A novel production of monocyclic aromatic hydrocarbons via one-step catalytic conversion of pine sawdust and waste plastics over Pd/trap-HZSM-5

• Published in: Fuel (Guildford) Vol. 293; p. 120503
• Main Authors: Chen, Wenjun, Xu, Xingmin, Zhang, Changsen, Feng, Yaqi, Wang, Yuhang, Wang, Jie, Zhang, Ruiqin
• Format: Journal Article
• Language: English
• Published: Kidlington Elsevier Ltd 01.06.2021; Elsevier BV
• Subjects: Acidity; Aluminum; Biomass; Catalysts; Catalytic co-hydropyrolysis; Catalytic converters; High density polyethylenes; Hydrocarbons; Monocyclic aromatic hydrocarbon; Nanoparticles; Pd/trap-HZSM-5; Plastic debris; Plastics; Polycyclic aromatic hydrocarbons; Polyethylene; Sawdust; Selectivity; Silicon; Synergistic effect; Yield; Catalytic co-hydropyrolysis; Monocyclic aromatic hydrocarbon; Pd/trap-HZSM-5; Biomass; Plastics
• ISSN: 0016-2361; 1873-7153
• DOI: 10.1016/j.fuel.2021.120503

[Display omitted] •Bi-functional Pd/trap-HZSM-5 catalysts prepared by different methods were developed.•Proper pressurization and H2 atmosphere significantly enhanced synergistic effect.•The maximum selectivity of monocyclic aromatic hydrocarbons in bio-oil reached 87.4%.•The aromatic hydrocarbons yield reached 40.5 wt%, of which only 0.7 wt% were PAHs.•The synergistic effect increased the yield of aromatic hydrocarbons by 44.5%. A novel method is proposed to one-step convert pine sawdust (PW) and high-density polyethylene (HDPE) into monocyclic aromatic hydrocarbons under solvent-free conditions.

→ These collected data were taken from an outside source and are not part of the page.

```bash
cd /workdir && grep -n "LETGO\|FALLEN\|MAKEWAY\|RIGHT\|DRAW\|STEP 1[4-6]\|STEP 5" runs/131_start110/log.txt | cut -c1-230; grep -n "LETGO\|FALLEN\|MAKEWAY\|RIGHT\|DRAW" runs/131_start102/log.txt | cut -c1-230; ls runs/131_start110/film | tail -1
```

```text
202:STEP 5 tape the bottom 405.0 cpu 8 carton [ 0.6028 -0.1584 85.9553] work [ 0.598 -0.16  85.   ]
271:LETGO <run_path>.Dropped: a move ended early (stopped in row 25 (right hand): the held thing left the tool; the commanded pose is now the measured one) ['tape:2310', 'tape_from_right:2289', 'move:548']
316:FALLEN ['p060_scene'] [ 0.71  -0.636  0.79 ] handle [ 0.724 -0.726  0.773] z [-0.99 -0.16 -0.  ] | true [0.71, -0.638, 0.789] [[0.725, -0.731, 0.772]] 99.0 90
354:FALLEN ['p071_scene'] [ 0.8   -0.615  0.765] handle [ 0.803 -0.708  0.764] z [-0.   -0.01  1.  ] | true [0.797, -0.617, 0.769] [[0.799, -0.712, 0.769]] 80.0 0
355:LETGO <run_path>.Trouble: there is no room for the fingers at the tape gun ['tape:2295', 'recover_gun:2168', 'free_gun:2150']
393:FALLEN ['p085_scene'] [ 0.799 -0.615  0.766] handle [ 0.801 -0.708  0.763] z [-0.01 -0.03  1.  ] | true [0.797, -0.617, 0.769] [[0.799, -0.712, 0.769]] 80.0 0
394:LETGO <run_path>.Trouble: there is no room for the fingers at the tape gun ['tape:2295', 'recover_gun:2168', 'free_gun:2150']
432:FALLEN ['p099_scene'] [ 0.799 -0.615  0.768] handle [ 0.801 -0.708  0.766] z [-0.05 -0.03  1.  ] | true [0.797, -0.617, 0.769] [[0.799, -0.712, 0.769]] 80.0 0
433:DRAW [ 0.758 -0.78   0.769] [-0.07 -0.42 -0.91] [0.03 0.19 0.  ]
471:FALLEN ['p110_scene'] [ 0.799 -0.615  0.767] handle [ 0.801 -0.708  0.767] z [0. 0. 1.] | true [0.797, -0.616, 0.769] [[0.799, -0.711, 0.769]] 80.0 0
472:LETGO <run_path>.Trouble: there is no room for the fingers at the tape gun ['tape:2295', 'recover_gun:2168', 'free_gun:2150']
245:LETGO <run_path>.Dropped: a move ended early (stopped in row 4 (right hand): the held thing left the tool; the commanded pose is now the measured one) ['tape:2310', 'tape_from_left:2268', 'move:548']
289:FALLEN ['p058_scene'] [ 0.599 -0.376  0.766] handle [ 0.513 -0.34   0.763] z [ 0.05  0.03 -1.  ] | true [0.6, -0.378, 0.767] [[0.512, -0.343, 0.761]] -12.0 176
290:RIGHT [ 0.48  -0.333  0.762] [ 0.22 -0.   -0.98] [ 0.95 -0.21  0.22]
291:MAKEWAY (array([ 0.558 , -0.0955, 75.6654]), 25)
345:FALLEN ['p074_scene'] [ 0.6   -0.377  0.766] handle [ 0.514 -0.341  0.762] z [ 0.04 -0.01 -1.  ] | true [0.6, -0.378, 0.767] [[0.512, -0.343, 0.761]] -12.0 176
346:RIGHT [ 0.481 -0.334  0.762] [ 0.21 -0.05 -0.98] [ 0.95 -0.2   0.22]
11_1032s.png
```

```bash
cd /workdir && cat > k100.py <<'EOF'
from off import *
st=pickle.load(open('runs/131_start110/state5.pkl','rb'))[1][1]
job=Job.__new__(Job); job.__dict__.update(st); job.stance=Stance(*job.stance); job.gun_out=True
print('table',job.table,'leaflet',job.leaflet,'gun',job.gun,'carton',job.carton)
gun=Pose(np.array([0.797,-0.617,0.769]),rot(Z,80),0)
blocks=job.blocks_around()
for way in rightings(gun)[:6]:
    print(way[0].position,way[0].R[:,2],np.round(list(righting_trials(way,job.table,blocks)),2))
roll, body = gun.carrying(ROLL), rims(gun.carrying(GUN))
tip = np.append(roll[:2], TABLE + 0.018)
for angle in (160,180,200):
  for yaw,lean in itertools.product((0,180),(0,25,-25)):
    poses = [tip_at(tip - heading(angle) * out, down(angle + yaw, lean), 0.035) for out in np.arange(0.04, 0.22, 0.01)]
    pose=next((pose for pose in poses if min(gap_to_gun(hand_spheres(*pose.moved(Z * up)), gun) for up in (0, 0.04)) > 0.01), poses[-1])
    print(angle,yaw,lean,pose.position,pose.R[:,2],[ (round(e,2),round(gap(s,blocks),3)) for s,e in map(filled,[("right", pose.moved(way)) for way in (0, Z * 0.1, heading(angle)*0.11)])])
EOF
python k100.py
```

The aim is to strengthen the collision ability of small molecules and stabilize active oxygenates by using pressurization and hydrogen atmospheres, so as to significantly enhance the thermal interaction between PW and HDPE. A series of Pd/trap-HZSM-5 catalysts were prepared by different methods. Among them, self-reduction Pd/trap-HZSM-5 catalyst with smallest Pd nanoparticle size and highest hydrogen adsorption capabilities combined with hydrogenation ability and moderate acidity bi-functions, so it shows the highest activity. Under the optimal conditions (400℃, 1 MPa H2, Si/Al ratio of 50, catalyst-to-reactant ratio of 0.1, and plastics-to-biomass ratio of 4), both the high selectivity of aromatic hydrocarbons in bio-oil (88.9%) and the high yield of bio-oil (45.5 wt%) are ensured. The calculated total aromatic hydrocarbons yield reached 40.5 wt%, of which only 0.7 wt% were polycyclic aromatic hydrocarbons, and the vast majority were moncyclic aromatic hydrocarbons. The synergistic effect between PW and HDPE relatively increased the yield of aromatic hydrocarbons by 44.5%.